Behind us, a voice calls Mallory’s name. Will is still wearing his graduation hat, the shirt and tie. All of it askew. One of his buddies follows him, stumbling down the driveway, a laughing shadow. Mallory starts walking. “Go back to the party, Will.”

He brushes past me and tries to grab Mallory’s hand. “Talk to me.”

“I did; you didn’t listen.”

“All I want is for you to explain it to me. Please.”

He sounds desperate, almost scared. The way my mom sounded a year ago, when she learned Jake’s unit had been
attacked. Like there was nothing she could do, least of all understand what the army officer was telling her about her son. Injured in action. A hospital in Germany. Lucky to be alive.

The first day I saw Jake after he was wounded, he didn’t look much different. Skinnier maybe. He’d been shot in the shoulder, but there were no missing limbs, no visible scars. When he walked into our house—the way he had thousands of times before—I was so damn happy. But he was messed up worse than any of us could have ever imagined. We just didn’t see it yet.

“Let’s go,” Mallory says.

At first I don’t realize she’s talking to me, that we can see my truck now, the same one she rode in as a kid. My dad was still driving it then. We’d hop in the back any chance we got, even if it meant suffering through a trip to the hardware store and my dad’s constant looks in the rearview mirror.

She grabs my arm and pulls me across the road, Will following.

“Why are you doing this?” he asks.

“Maybe you should talk to him,” I say, but Mallory ignores both of us, only letting go of my arm when we’re
next to the truck. She climbs up into the passenger seat, ignoring Will, who starts beating on the window and calling Mallory’s name. When I walk around to the driver’s side, Will meets me at the door. There’s a shadow of a bruise on his face, but it’s the way he scrambles toward me that really makes him look broken.

All he says is “Thomas, c’mon. I’ll talk to Mallory. You can go back to the party.”

That’s the smartest option. Get Mallory out of my truck and go back to the party, back to pretending that this is the best night of my life and in fact my brother—my entire future—hasn’t gone up in flames. But how long does that last? An hour? Maybe two? I still have to go home, still have to see Jake sitting there cold and empty. I still have to face tomorrow morning, when I finally don’t show up at the recruiter’s office. The moment everybody I’ve ever known will mark me as a liar and a coward.

I’m tired of pretending tomorrow isn’t a reckoning. That I’m not scared to death about what I have to do. Every last ounce of
pretending
inside me is gone.

Will couldn’t know this, of course. Couldn’t know that maybe the only thing he could say that would make me get
in the middle of a lovers’ quarrel tonight is “You can go back to the party.”

“Sorry, man.”

I push past him and jump in the truck.

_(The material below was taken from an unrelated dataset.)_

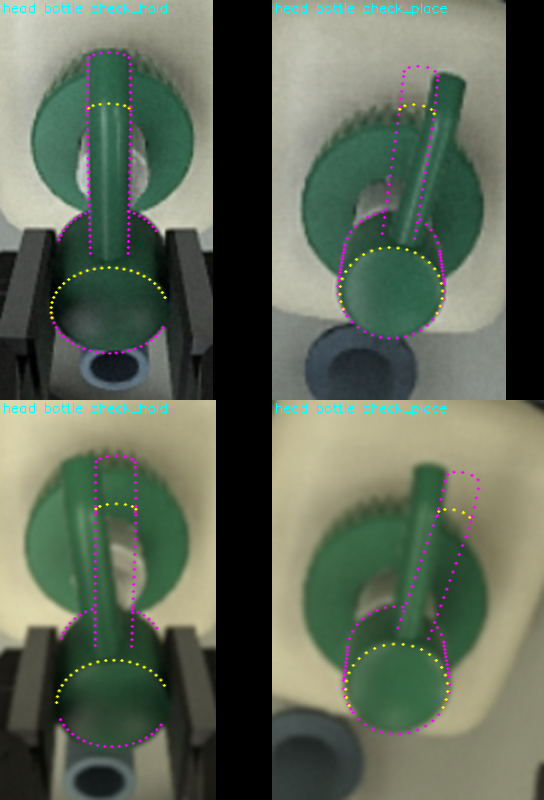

He starts banging on my window, telling me he’s going to do all sorts of things to me—that I’ll regret this. Threats without teeth, because as soon as I turn the ignition, his voice pitches up an octave.

“Are you kidding me?”

Will walks with us as I put the truck in gear and slowly pull onto the road. He even runs beside us for a few steps before I get out of first gear. But soon we’re moving too fast and he can’t keep up.

And then it’s just me and Mallory once again.